Plaintiff has filed a motion for partial summary judgment, claiming it is entitled to judgment as a matter of law on Count I of its amended complaint. Count I is essentially a breach of contract/wrongful dishonor claim against the Bank. The Bank responded to the plaintiff's motion and filed its own motion for summary judgment on Count I. The Bank's motion for summary judgment is not in compliance with Local Rule 15(c). However, due to the length of time that the motions have been pending, the court will rule on the motions at this time.
To rule favorably on a motion for summary judgment, the court must first determine that the matters on file regarding the motion "show that there is no genuine issue as to any material fact and that the moving party is entitled to a judgment as a matter of law." Fed.R.Civ.P. 56(c).
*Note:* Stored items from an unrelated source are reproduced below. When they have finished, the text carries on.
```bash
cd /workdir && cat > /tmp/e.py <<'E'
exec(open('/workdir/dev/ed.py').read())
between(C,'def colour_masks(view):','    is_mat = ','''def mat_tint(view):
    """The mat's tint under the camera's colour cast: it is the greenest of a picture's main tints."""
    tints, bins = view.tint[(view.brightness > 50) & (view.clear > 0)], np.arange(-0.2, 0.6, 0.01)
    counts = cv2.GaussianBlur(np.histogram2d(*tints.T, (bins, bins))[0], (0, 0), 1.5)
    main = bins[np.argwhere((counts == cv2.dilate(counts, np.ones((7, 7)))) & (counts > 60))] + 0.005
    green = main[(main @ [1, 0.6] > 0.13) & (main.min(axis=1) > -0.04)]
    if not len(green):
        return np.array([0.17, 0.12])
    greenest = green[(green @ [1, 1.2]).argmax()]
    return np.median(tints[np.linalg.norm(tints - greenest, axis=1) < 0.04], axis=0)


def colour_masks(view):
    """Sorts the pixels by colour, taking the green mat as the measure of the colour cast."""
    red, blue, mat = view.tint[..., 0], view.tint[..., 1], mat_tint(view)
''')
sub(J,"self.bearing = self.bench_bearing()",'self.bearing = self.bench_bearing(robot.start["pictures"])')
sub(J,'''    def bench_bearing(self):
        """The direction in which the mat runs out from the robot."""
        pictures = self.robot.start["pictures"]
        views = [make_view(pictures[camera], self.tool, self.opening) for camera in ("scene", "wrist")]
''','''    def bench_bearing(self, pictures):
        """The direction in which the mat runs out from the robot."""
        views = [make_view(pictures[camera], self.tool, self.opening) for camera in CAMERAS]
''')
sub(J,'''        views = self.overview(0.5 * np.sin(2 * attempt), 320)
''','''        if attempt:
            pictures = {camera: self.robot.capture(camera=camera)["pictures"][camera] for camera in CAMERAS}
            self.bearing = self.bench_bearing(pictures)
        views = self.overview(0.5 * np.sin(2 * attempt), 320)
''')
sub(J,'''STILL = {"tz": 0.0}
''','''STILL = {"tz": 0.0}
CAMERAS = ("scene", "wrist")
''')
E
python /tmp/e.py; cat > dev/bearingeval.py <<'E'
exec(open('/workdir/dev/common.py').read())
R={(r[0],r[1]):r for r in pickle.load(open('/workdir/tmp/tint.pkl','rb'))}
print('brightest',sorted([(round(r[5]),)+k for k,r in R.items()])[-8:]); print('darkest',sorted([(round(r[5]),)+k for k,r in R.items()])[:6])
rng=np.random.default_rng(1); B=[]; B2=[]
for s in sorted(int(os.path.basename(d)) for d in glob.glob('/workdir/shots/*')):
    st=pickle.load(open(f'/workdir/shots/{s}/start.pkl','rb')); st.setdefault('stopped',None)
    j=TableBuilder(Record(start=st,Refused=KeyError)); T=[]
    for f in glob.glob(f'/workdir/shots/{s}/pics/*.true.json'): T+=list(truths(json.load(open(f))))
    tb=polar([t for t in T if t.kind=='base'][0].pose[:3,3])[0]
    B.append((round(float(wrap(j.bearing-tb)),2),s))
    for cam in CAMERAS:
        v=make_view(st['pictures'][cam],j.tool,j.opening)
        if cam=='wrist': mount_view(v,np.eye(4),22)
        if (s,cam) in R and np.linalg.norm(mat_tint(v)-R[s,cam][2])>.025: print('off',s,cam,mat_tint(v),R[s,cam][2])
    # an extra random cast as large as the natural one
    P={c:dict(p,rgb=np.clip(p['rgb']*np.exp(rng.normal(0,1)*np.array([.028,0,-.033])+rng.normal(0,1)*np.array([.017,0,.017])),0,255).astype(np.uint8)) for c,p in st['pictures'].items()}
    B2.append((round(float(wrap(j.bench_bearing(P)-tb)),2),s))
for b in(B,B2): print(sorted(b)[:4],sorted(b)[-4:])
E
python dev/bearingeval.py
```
The court must look at the record in the light most favorable to the non-moving party. Lindley v. Amoco Production Co., 639 F.2d 671, 672 (10th Cir. 1981). Pleadings and documentary evidence must be liberally construed in favor of the party opposing the motion. Thomas v. United States Dept. of Energy, 719 F.2d 342, 344 (10th Cir.1983). A party resisting a motion for summary judgment, however, must set forth specific facts showing that there is a genuine issue for trial. Dart Indus., Inc. v. Plunkett Co. of Oklahoma, Inc., 704 F.2d 496, 498 (10th Cir.1983). The standard for granting summary judgment mirrors the standard for a directed verdict under Rule 50(a) of the Federal Rules of Civil Procedure. Anderson v. Liberty Lobby, Inc., ___ U.S. ___, ___, 106 S. Ct. 2505, 2511, 91 L. Ed. 2d 202, 213 (1986). Summary judgment will not lie if the dispute about a material fact is genuine; in other words, the evidence must be such that a reasonable jury could return a verdict for the non-moving party. Id., ___ U.S. ___, ___, 106 S. Ct. 2505, 2510, 91 L. Ed. 2d at 211-12.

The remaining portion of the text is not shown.